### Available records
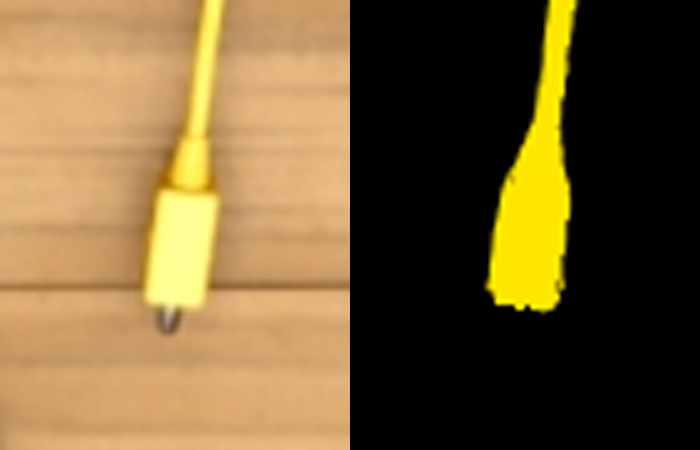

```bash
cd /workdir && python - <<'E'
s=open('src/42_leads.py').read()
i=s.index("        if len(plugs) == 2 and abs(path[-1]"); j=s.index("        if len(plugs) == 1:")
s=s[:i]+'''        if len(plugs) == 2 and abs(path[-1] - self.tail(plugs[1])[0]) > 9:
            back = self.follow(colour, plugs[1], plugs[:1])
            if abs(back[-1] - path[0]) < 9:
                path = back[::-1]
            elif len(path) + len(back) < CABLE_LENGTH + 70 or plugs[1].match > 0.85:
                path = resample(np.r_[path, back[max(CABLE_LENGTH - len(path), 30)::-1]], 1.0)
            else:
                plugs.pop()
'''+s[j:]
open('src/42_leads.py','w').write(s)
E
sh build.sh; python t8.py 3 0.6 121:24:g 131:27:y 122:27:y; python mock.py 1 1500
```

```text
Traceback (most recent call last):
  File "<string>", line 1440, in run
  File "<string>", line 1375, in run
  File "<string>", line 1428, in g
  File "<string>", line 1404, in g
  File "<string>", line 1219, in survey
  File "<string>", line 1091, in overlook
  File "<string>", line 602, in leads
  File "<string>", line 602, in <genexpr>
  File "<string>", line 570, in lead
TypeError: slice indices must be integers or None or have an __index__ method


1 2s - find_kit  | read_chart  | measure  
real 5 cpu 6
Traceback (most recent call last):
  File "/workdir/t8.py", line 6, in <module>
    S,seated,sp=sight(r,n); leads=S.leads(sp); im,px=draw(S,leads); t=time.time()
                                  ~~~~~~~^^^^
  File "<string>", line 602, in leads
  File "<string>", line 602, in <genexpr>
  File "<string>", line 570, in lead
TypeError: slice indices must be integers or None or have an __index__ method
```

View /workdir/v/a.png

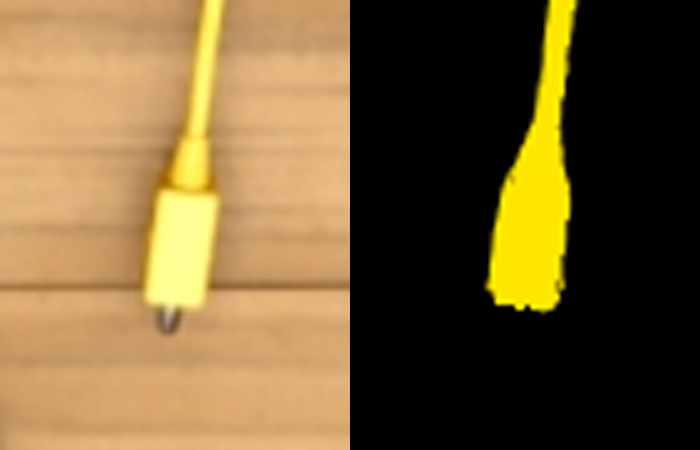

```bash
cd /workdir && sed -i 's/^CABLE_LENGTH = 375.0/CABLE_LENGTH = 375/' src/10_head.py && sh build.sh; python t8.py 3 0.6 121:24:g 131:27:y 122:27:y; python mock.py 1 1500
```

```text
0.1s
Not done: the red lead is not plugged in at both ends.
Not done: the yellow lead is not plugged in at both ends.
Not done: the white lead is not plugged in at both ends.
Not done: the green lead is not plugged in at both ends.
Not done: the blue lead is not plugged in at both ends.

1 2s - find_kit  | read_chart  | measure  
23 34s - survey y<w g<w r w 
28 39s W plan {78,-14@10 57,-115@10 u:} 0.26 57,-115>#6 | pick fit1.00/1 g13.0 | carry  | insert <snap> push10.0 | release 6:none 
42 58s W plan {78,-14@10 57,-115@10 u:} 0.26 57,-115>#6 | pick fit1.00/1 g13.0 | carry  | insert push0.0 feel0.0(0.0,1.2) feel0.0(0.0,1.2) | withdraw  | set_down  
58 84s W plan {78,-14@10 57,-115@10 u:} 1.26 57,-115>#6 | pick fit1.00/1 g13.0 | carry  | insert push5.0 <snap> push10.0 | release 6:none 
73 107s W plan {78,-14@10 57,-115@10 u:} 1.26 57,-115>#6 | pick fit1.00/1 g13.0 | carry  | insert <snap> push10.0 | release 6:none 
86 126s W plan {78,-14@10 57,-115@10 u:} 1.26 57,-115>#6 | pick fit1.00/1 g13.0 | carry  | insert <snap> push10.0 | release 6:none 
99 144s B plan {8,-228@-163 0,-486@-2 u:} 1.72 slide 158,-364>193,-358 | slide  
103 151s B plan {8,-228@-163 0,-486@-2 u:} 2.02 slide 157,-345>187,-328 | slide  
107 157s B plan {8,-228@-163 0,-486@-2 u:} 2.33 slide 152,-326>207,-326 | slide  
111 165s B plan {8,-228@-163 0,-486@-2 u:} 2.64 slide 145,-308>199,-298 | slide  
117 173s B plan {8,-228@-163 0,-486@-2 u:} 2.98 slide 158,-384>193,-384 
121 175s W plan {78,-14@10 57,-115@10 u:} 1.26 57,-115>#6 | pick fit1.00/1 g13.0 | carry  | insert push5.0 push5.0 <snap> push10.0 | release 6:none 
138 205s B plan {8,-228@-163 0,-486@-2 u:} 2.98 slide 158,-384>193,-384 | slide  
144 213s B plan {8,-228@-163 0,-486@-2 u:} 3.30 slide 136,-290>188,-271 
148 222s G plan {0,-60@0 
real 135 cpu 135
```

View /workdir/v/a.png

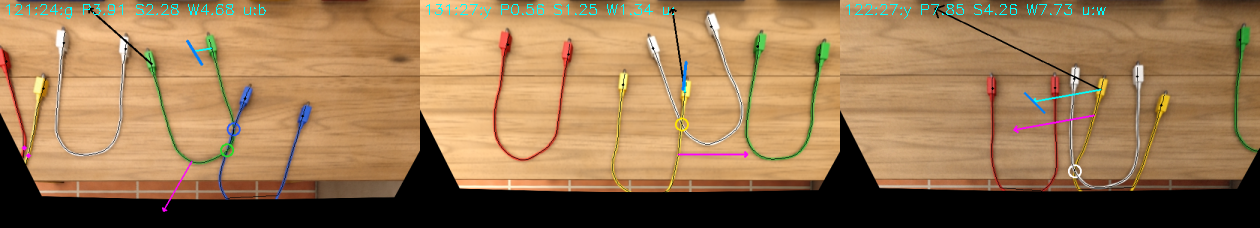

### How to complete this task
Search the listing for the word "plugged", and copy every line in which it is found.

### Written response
Not done: the red lead is not plugged in at both ends.
Not done: the yellow lead is not plugged in at both ends.
Not done: the white lead is not plugged in at both ends.
Not done: the green lead is not plugged in at both ends.
Not done: the blue lead is not plugged in at both ends.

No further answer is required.